Maybe Yellowstone will have the same graphic designs.


Having lunch at the Eagle Bar where we had a delicious Ranch Burger and sampled some local craft beers as suggested by our wonderful waitress, Bethany (below).


The Eagle Bar on Main Street           


Mustang Sally (Restaurant) on Main Street, with the 
4-level City Parking Garage in the background... highly recommended so your car does not get a bullet hole from a dual at High Noon. ;-)
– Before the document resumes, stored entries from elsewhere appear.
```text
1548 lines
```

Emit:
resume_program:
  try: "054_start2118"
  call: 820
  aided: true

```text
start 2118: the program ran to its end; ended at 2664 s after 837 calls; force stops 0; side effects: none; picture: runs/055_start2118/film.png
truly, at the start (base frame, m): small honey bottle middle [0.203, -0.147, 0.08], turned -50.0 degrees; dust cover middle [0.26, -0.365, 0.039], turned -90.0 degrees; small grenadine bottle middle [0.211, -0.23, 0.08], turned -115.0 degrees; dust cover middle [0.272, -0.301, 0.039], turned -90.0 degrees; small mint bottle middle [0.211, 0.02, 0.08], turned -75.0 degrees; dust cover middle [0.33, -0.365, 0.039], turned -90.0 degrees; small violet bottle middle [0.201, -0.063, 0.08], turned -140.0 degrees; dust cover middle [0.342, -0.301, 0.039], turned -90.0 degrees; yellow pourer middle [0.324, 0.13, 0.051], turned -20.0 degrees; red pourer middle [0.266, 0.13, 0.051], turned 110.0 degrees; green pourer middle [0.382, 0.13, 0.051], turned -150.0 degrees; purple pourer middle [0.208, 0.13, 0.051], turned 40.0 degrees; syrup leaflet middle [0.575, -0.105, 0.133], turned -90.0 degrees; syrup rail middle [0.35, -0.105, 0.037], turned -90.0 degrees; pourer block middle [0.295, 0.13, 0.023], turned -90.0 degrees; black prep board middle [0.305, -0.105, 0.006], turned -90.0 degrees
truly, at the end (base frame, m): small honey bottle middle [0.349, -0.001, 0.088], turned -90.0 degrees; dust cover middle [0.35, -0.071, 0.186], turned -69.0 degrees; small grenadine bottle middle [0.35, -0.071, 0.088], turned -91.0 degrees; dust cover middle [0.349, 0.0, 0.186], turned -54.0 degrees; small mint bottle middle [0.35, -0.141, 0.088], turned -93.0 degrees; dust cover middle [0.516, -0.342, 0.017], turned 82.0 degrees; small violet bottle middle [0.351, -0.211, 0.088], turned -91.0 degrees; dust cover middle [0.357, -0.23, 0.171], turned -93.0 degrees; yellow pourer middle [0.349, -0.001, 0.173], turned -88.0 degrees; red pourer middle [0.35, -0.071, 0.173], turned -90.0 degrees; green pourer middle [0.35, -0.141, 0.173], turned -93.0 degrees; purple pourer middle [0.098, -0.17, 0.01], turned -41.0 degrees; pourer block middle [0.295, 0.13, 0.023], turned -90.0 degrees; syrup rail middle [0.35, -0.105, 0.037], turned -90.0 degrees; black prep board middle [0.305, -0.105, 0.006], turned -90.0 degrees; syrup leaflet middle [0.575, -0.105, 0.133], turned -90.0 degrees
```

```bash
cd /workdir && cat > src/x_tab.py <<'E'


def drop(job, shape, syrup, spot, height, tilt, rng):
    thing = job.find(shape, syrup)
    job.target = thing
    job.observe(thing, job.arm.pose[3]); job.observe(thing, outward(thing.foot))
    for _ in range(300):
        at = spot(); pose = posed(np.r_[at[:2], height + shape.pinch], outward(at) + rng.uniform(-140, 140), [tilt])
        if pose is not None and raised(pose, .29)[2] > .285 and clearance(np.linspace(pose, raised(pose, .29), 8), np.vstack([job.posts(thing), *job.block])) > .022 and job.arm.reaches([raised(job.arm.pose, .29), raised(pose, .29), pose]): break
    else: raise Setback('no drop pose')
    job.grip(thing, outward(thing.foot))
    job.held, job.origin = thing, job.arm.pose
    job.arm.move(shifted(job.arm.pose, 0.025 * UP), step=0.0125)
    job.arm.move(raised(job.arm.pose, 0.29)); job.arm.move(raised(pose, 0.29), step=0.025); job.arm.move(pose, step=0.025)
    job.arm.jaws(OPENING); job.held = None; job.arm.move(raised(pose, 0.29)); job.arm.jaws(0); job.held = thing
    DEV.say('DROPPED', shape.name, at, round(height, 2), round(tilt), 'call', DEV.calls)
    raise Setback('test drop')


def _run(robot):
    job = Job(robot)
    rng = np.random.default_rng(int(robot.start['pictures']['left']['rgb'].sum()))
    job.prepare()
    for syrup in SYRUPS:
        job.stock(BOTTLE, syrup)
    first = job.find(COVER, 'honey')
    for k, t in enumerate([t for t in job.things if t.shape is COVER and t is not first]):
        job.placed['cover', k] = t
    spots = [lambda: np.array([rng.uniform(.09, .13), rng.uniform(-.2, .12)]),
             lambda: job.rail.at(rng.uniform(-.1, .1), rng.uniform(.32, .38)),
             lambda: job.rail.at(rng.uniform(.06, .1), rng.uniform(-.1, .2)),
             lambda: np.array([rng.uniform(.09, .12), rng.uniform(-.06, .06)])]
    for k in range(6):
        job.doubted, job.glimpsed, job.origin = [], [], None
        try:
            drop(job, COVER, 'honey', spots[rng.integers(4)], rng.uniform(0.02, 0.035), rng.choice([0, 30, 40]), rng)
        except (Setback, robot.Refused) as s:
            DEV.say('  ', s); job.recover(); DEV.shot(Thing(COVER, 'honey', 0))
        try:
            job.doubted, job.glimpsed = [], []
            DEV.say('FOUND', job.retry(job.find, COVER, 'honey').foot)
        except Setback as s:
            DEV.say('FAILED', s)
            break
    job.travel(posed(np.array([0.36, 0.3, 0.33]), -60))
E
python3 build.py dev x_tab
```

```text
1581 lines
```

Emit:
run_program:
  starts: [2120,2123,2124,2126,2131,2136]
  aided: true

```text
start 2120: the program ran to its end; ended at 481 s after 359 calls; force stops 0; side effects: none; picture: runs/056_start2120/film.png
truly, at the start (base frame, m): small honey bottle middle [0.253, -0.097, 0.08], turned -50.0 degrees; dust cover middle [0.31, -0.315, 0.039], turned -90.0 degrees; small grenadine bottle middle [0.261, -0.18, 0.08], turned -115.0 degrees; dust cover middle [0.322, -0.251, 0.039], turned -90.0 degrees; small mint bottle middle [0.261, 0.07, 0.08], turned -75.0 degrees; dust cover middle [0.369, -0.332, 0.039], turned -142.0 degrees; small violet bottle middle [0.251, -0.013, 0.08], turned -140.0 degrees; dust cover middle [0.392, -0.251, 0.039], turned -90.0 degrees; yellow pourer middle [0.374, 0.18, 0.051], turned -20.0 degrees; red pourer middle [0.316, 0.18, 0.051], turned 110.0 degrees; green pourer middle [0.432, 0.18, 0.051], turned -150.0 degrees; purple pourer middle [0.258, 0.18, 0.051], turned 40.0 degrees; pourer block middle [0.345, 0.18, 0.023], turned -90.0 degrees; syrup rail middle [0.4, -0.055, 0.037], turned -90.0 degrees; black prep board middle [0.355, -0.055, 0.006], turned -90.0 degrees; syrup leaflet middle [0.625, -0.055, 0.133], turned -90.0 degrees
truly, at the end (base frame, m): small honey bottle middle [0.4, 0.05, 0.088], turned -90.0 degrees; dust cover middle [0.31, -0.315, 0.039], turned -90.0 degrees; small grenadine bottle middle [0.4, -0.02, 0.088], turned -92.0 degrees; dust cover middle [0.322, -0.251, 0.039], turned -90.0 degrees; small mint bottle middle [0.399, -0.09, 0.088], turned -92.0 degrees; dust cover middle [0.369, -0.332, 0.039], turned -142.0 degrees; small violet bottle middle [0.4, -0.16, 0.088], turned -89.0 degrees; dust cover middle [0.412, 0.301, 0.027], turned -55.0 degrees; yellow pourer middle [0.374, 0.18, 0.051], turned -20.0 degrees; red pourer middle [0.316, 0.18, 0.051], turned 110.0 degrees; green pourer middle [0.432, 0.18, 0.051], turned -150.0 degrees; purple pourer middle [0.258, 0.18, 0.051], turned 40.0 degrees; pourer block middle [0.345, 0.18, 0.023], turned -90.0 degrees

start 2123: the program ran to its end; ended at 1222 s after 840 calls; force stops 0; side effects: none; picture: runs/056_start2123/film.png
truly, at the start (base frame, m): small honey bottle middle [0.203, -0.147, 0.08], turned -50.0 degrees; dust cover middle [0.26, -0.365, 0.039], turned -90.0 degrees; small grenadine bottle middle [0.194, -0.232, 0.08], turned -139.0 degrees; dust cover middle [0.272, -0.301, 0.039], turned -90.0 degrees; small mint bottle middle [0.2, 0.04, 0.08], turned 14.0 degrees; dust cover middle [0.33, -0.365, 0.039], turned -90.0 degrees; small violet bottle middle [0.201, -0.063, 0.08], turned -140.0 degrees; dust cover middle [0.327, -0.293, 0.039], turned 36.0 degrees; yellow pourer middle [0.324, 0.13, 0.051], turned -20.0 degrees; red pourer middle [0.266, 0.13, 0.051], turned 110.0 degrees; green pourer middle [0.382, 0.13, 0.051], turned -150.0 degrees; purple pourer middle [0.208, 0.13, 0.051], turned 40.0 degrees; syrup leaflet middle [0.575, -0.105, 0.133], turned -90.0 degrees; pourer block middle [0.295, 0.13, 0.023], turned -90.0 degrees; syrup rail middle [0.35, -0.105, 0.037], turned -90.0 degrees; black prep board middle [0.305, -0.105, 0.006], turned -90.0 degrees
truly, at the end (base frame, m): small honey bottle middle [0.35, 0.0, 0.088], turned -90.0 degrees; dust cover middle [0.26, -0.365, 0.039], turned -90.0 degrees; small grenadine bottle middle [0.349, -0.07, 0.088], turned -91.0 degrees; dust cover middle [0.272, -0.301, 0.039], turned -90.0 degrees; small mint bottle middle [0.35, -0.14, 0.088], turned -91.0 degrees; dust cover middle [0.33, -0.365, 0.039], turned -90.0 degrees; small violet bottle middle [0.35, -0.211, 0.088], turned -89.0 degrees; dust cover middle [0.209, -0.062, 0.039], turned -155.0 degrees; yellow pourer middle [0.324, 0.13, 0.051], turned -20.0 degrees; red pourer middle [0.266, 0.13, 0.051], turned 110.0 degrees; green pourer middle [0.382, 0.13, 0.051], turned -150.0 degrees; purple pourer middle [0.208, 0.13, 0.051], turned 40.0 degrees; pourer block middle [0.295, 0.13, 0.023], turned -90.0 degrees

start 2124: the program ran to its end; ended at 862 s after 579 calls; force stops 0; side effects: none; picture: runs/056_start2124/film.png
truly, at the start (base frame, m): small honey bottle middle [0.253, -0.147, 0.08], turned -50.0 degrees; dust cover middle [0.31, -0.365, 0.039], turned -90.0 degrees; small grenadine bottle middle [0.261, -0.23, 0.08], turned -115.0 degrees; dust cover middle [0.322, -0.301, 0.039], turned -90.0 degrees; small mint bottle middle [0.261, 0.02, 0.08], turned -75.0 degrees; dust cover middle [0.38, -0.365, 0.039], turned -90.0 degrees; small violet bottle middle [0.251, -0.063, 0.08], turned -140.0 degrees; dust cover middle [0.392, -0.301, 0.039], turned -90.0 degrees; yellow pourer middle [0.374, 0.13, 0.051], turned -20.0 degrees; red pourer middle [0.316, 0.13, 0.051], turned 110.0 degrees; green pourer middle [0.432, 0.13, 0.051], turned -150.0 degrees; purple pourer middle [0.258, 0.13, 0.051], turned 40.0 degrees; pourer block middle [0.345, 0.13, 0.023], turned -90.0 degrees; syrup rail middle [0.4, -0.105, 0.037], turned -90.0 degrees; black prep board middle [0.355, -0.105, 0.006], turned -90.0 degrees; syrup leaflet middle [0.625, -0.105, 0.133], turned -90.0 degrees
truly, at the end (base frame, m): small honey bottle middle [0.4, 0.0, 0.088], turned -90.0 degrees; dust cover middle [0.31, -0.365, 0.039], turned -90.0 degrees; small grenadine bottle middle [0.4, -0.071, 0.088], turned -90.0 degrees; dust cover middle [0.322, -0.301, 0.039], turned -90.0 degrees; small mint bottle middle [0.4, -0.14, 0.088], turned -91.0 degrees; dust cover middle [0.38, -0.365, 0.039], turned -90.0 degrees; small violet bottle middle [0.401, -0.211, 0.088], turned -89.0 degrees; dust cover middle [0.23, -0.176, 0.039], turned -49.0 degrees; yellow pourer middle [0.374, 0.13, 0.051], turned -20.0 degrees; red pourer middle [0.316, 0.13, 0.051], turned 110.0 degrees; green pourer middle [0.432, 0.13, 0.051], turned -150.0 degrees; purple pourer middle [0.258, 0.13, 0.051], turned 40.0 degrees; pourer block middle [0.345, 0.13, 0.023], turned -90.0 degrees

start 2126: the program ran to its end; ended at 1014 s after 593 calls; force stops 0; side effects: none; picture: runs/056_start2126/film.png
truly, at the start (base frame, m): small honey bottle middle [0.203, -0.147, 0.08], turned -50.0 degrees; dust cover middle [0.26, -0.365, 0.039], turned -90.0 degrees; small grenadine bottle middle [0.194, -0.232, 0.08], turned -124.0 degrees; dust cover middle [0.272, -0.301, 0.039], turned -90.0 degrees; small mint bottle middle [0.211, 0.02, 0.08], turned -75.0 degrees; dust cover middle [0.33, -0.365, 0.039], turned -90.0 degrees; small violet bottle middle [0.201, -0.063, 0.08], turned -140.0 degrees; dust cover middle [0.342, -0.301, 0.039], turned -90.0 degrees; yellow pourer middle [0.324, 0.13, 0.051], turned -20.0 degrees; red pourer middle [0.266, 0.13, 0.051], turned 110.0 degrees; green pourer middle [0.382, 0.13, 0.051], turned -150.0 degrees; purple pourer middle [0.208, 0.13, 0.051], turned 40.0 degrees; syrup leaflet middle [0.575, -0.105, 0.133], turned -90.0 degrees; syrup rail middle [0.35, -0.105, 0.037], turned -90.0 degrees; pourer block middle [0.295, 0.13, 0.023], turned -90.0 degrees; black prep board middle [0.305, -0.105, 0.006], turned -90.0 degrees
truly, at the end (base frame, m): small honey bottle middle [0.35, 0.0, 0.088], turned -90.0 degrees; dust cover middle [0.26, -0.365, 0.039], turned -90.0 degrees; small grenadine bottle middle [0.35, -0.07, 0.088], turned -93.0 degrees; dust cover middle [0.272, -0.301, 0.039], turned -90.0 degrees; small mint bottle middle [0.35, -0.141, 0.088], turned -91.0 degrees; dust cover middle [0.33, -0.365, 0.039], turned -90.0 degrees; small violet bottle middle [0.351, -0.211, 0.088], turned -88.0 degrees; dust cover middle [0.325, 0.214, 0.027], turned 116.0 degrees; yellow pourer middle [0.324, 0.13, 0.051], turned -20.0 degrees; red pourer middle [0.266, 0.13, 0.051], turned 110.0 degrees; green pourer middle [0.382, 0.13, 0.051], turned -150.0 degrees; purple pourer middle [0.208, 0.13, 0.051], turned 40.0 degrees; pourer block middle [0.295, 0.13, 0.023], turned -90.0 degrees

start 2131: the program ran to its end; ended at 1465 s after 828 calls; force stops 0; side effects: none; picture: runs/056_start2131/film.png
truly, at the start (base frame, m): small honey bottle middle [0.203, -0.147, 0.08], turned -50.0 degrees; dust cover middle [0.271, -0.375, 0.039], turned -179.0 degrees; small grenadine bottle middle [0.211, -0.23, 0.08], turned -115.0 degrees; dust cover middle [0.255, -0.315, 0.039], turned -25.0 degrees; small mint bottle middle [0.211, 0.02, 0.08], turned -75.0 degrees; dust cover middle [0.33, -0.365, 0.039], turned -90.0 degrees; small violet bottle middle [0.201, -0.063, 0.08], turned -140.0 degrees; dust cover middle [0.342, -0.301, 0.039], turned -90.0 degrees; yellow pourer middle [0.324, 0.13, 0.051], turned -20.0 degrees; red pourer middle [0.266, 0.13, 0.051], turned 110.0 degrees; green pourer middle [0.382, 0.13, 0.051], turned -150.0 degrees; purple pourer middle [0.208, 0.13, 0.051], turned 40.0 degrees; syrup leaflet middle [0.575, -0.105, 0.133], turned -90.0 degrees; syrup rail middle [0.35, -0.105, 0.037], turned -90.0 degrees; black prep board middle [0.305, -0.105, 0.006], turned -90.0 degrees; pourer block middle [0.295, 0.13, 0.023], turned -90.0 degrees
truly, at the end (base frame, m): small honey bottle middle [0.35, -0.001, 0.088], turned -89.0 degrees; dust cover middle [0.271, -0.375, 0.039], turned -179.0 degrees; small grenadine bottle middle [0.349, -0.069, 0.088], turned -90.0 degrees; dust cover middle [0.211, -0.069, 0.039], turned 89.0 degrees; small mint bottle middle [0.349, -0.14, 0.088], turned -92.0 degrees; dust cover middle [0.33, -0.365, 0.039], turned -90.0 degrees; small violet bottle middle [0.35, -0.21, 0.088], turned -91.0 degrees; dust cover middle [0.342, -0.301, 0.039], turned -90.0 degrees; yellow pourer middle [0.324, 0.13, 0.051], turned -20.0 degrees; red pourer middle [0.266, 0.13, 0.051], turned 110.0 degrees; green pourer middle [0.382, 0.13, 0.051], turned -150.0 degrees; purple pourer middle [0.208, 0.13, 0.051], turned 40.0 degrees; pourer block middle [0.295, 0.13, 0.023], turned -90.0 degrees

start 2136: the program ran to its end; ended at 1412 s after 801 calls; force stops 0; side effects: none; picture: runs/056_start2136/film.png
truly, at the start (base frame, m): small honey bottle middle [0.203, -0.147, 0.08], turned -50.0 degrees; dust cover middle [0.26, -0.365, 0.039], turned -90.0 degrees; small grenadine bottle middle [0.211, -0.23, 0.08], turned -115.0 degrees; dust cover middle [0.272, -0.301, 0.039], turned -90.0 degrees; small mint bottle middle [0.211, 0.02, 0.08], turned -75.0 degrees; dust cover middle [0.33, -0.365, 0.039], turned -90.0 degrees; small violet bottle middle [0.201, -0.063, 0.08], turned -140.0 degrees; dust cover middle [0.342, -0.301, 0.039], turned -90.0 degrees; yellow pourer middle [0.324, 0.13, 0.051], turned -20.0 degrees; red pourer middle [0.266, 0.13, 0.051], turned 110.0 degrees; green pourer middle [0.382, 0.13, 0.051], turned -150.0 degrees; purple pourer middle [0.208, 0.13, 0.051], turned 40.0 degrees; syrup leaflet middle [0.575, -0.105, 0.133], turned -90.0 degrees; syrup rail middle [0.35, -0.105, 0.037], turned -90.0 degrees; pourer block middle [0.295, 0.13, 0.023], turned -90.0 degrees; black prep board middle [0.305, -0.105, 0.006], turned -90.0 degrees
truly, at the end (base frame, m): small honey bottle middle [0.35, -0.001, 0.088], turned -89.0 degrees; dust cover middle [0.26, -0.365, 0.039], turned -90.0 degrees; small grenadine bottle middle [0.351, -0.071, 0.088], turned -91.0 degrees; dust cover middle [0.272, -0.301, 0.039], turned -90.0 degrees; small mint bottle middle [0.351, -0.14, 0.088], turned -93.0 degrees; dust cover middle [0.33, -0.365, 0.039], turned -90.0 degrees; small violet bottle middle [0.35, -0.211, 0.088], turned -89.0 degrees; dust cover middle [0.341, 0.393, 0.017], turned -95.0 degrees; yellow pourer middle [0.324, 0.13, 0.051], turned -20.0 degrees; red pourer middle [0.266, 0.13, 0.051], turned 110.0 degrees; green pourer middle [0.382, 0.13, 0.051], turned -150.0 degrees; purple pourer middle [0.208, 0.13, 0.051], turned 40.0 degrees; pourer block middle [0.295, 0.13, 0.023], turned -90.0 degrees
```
Though of our friends, Brett and Susan Wickett, who well be meeting in Garryowen MT in a few weeks, for a week. It's not Climax guys, but its the thought that counts, right?

An 1879 building

Cute
The old train station (but the tracks are no longer there)

The first modern bank in Deadwood


How can it be the Best Rodeo, if there isn't even a Bull? ;-)


Actually, this was his first capture, but you have to remember that Deadwood was still 'lawless' in August 2, 1876, when Wild Bill Hickcok was murdered, so there was not much due process of Law. as it is recorded Jack McCall was arrested and put on trial bay a jury of his peers (ie. other outlaws from the area) and found not guilty, so he was released. Then later in Laramie, where the Law had a stronger foothold, where he was found again, again he was arrested, re-tried and this time convicted and hanged. So the 'Jeopardy' protections of the US Constitution (5th Amendment) which provides that "No person shall... be subject for the same offence to be twice put in jeopardy of life or limb" was not enforced due to the lawlessness of this area. 

Mary said, "I'm glad we don't have to go up those stairs."

What Deadwood looked like in 1876.

 Stockade Bar - Restaurant with live music and great ambiance

One of the the re-enactments, which we caught a glimpse of as we were leaving; but they have gunfights on the street and in the bars, for the tourists.

One of the major hotels...

 Black Hills V.F.W.

The end of Main Street

A cool old building...

Leaving Deadwood to return to the campground via Highway 385

Scenes from the Pactola Lake (Reservoir), near Silver City, SD, in the Black Hills National Forest was created by the Pactola Dam, built in 1952.   

Contrary to popular folklore, there is not supposed to be any town at the bottom .

The Pactola Reservoir covers an area of  about 800 acres and has a depth of about 150-160 feet. 

It is the largest and deepest reservoir in the Black Hills. Record lake trout are caught each year.

 Fly fishing below the spillway is said to be exceptional.


All along the highway, motorists are warned of Bighorn Sheep crossings (rather than Deer) which seem prevalent in this area.